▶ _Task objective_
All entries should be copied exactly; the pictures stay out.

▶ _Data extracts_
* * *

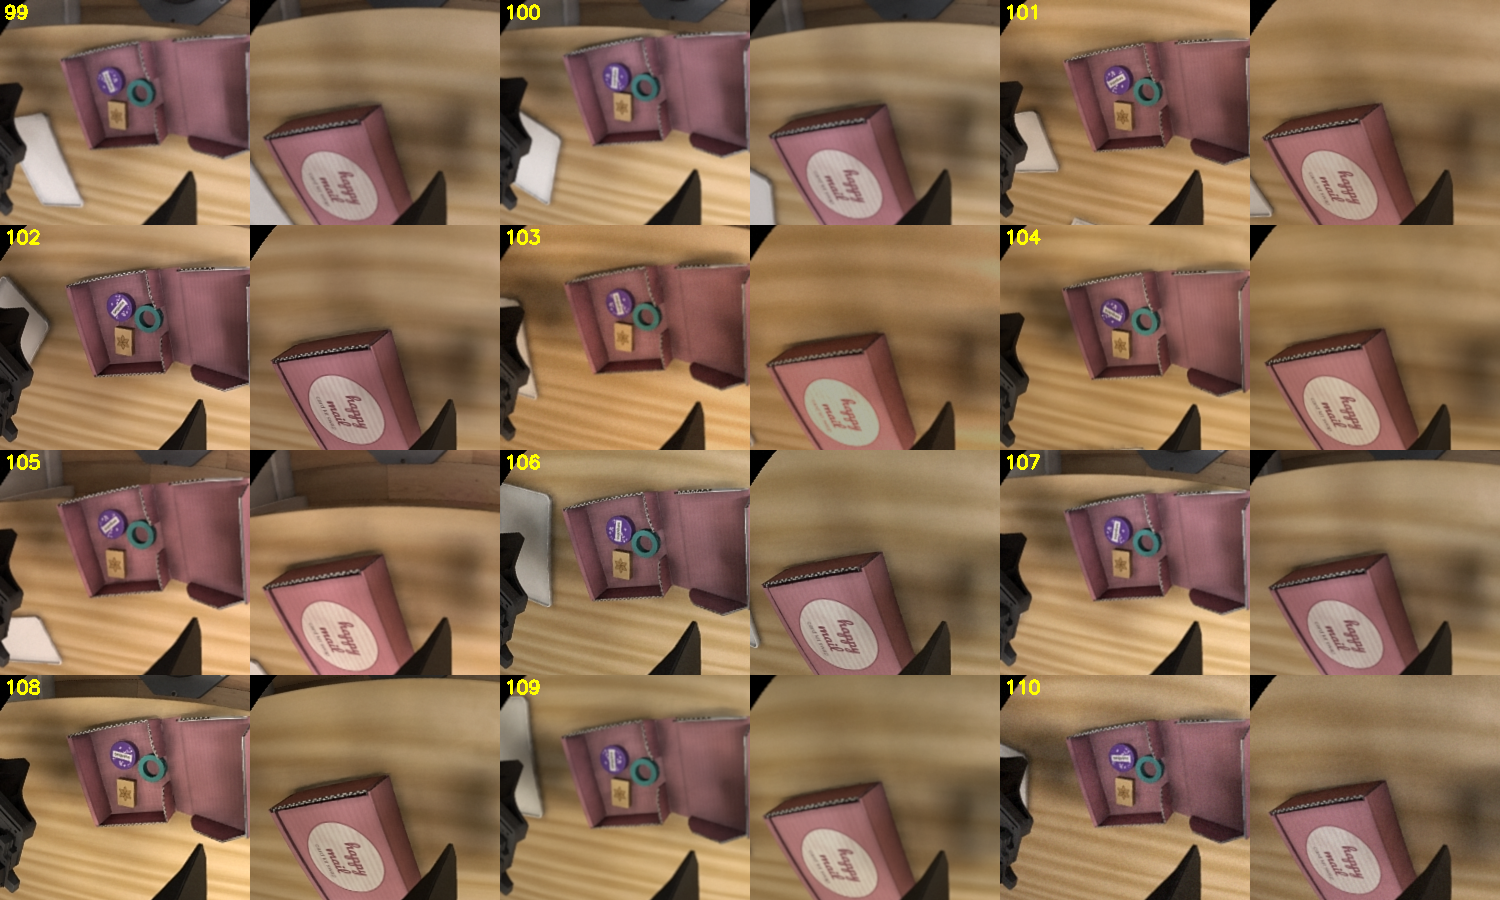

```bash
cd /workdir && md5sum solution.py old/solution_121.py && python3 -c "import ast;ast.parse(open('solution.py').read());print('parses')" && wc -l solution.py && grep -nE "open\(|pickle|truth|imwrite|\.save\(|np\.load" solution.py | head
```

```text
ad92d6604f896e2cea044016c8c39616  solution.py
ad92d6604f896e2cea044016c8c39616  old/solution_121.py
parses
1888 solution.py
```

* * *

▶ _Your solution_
```bash
cd /workdir && md5sum solution.py old/solution_121.py && python3 -c "import ast;ast.parse(open('solution.py').read());print('parses')" && wc -l solution.py && grep -nE "open\(|pickle|truth|imwrite|\.save\(|np\.load" solution.py | head
```

```text
ad92d6604f896e2cea044016c8c39616  solution.py
ad92d6604f896e2cea044016c8c39616  old/solution_121.py
parses
1888 solution.py
```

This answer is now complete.